2012 / 2013

Publié le par Eric George

A l’heure où vous lirez ces lignes, sans doute aurez-vous déjà oublié que la fin du monde avait lieu le 21 décembre dernier. Triste fin, triste oubli pour une fin du monde qui nous a fait tellement trembler ou, plus vraisemblablement, rire ces dernières années…

Mais si on y pense, quand les derniers vœux auront été souhaités, c’est aussi le sort que connaîtra l’année 2013 dès le 2 ou 3 de son mois de février : nous aurons oublié qu’elle a été cette nouvelle année dont nous avons préparé l’avènement avec tant de fébrilité. Et c’est vrai aussi d’un certain nombre de nos cadeaux de Noël qui retomberont dans l’oubli et au fond d’une armoire, peut-être même avant la fin du mois de janvier…

Bien sûr, l’un des principaux attraits de la nouveauté, c’est qu’elle passe vite, il faut donc en profiter sans attendre… Mais au-delà de cette soif de nouveauté, nous devrions nous arrêter un peu sur cette capacité que nous avons à oublier demain dès qu’il est devenu hier.

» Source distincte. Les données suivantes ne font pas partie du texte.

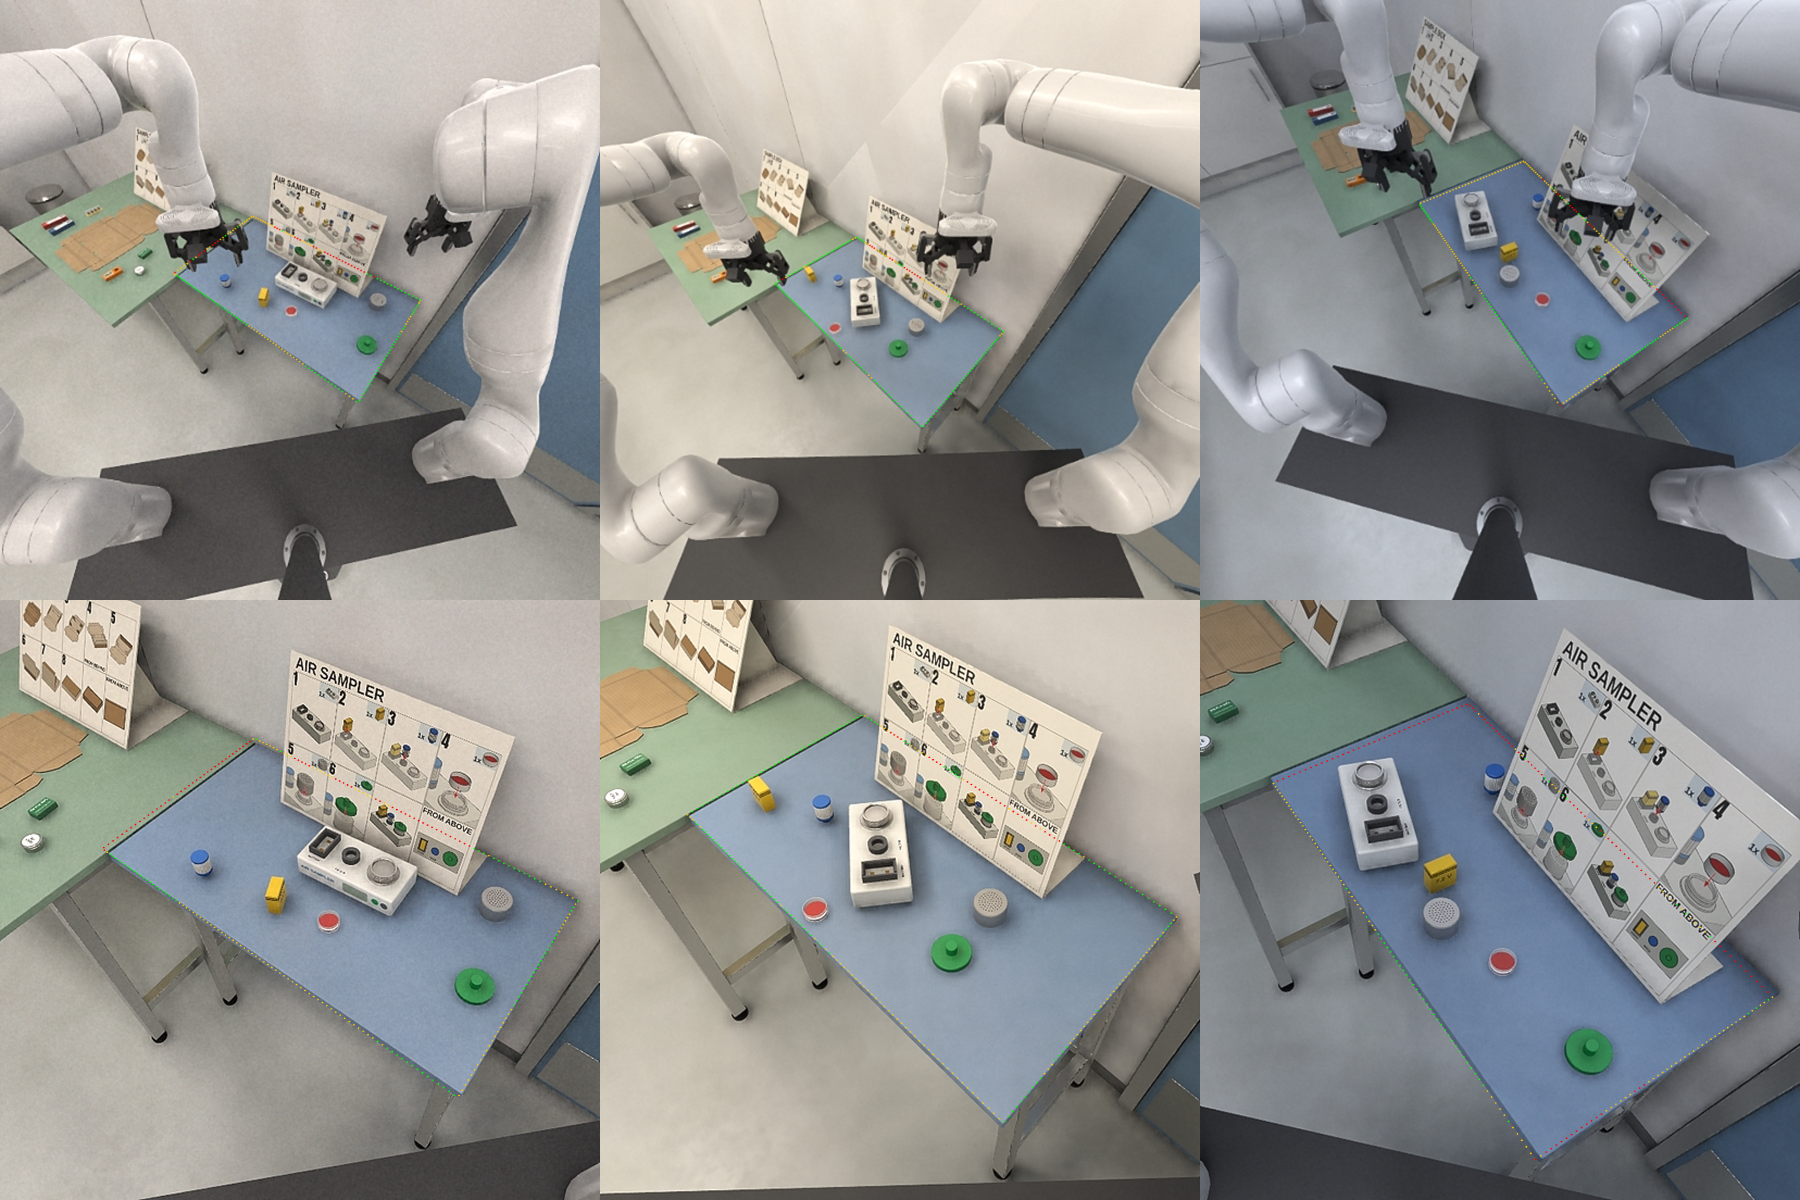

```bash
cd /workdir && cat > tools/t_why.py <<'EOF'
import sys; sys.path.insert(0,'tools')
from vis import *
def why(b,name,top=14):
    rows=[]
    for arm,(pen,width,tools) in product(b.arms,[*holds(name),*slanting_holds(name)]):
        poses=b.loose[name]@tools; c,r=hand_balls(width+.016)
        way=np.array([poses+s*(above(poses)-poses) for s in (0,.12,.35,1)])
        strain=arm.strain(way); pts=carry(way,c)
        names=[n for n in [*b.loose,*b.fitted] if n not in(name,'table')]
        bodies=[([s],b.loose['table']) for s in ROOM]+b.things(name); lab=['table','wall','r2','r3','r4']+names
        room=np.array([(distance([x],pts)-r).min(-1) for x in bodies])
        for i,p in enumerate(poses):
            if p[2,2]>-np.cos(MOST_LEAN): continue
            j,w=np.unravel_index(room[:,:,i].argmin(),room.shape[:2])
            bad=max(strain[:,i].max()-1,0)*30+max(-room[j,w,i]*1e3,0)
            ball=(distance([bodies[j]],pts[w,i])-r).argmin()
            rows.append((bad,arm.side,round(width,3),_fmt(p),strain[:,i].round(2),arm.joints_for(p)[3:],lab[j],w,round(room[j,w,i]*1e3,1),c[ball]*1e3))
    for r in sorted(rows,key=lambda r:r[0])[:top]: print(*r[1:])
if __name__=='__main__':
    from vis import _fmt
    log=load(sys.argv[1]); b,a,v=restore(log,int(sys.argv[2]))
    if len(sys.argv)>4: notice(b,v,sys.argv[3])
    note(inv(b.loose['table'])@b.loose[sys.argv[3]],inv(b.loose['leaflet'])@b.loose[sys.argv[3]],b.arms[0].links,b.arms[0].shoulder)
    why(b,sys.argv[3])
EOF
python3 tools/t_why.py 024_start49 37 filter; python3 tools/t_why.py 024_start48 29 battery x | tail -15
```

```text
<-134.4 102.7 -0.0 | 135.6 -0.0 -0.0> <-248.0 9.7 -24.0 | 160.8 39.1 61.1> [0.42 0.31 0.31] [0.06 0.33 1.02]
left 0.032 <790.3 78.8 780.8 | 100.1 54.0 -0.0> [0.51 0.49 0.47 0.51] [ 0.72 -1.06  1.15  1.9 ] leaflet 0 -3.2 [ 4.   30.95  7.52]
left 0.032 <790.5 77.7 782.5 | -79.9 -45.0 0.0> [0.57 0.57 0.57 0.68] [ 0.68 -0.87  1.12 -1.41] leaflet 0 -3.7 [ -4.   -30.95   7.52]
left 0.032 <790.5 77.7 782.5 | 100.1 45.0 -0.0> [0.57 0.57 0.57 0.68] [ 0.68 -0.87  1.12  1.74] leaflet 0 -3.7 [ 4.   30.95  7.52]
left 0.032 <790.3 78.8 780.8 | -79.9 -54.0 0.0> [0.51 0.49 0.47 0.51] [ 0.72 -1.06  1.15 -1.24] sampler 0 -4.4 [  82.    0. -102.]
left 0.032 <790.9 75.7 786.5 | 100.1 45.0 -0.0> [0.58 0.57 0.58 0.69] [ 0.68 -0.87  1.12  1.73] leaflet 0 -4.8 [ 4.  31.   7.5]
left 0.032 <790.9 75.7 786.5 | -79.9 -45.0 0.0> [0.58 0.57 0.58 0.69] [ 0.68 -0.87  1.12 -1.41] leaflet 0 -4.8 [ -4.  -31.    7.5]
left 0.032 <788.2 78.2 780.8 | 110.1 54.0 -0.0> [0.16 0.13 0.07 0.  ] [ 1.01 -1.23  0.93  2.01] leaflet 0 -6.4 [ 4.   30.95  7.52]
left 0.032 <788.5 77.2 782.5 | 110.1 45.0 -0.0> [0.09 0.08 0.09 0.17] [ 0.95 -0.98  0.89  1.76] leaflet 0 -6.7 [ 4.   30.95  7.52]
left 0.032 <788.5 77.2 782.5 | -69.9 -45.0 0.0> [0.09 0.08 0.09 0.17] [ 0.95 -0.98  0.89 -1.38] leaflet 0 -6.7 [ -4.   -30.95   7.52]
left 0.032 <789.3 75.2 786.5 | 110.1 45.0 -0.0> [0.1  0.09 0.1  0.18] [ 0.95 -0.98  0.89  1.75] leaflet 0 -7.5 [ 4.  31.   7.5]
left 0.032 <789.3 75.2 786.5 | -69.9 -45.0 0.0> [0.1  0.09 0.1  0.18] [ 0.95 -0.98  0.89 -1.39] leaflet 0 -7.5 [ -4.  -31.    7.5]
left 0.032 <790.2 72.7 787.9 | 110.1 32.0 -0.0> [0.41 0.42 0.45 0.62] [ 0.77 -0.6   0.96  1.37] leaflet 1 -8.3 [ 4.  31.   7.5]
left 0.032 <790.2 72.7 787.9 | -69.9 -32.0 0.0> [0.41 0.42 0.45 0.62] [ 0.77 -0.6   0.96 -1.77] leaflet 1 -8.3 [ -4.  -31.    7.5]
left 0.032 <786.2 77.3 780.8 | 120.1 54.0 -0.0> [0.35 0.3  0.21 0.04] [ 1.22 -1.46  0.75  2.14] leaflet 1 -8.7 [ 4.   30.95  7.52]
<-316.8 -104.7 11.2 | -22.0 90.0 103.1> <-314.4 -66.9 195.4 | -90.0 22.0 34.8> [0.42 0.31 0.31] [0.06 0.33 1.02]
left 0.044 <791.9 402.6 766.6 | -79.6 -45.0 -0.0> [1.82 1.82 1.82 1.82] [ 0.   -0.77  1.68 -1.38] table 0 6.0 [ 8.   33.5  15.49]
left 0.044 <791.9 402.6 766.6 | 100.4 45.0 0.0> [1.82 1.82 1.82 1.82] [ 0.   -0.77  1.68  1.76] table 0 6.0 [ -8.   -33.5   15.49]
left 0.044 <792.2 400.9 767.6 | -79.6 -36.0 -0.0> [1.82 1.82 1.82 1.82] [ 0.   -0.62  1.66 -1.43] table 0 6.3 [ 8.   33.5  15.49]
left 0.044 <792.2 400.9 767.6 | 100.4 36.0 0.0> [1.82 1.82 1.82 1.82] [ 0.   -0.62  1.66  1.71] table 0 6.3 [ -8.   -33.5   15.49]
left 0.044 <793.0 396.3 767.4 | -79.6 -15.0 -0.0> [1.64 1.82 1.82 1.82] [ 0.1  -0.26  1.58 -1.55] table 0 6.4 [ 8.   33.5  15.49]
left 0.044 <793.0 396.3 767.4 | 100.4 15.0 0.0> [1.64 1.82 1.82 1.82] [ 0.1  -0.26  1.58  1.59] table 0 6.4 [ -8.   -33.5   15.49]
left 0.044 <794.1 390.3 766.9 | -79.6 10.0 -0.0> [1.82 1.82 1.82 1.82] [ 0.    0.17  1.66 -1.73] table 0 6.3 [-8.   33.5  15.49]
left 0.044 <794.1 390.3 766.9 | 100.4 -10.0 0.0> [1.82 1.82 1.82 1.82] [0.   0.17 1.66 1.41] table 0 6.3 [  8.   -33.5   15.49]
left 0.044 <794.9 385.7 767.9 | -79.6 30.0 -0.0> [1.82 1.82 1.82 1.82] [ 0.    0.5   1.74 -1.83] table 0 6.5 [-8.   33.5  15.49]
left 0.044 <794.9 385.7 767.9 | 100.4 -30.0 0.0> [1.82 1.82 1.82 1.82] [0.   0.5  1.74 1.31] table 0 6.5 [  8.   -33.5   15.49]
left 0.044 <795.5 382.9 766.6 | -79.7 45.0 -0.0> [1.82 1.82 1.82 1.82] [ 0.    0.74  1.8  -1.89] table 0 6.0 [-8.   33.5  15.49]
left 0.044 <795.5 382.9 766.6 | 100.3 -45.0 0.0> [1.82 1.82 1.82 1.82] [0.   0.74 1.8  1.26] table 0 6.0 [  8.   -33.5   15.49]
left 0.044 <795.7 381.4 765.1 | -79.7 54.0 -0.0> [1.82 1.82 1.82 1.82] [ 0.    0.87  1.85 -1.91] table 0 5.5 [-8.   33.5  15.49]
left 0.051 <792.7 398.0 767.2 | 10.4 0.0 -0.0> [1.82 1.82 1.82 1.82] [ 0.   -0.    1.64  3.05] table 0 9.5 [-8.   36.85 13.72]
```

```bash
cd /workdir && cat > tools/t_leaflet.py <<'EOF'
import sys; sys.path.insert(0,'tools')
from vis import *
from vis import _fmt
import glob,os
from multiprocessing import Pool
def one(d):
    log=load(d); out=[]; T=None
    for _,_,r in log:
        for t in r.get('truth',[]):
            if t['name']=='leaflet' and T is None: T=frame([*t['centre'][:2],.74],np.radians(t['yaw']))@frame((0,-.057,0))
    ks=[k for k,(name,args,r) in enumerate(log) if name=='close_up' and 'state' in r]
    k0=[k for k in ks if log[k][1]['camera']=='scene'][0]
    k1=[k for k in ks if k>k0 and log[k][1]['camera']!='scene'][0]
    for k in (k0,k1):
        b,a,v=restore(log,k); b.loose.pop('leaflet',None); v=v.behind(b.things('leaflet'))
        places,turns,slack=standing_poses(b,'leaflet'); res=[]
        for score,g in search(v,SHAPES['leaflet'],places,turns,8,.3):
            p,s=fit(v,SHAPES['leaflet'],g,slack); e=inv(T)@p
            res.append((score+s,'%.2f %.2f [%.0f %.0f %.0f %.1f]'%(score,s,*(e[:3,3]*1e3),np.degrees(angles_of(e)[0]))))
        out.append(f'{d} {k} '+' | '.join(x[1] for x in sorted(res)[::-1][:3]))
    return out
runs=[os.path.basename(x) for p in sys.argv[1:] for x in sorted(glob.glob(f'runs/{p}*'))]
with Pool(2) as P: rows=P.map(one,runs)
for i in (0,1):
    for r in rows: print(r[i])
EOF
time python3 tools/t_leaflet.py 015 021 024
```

C’est peut-être le signe alarmant que nous nous blasons si vite, trop vite, que nous sommes d’éternels enfants trop gâtés dont l’enthousiasme d’hier retombe comme un soufflé dès la fin d’aujourd’hui. Pire encore, peut-être, l’avenir s’avère-t-il toujours décevant quand il devient présent… Mais peut-être aussi, est-ce le signe que nous ne nous enthousiasmons pas pour les bonnes choses, que régulièrement, nous nous trompons d’attente…

Mais ce besoin, cette soif d’attendre est d’espérer est aussi une chose merveilleuse, une véritable bénédiction qui fait de nous des êtres toujours en marche, toujours ouverts à ce qui arrive, toujours tendu vers demain. Oui, il est bon notre désir de demain. Et quand Jésus nous enseigne que le Royaume est déjà là, je me demande s’il ne nous signifie pas que l’attente du Royaume, c’est déjà le Royaume, tout comme l’excitation de la fête à venir est déjà la fête…

Alors frères et sœurs, recevez mes meilleurs vœux pour cette année qui commence, que 2013 ne soit pas la crainte d’une fin annoncée mais qu’elle soit l’attente toujours renouvelée et joyeuse d’un avènement promis. Qu’ainsi, chaque jour de 2013 soit vécu dans la reconnaissance d’hier, dans la découverte émerveillée d’aujourd’hui, dans le désir impatient de demain.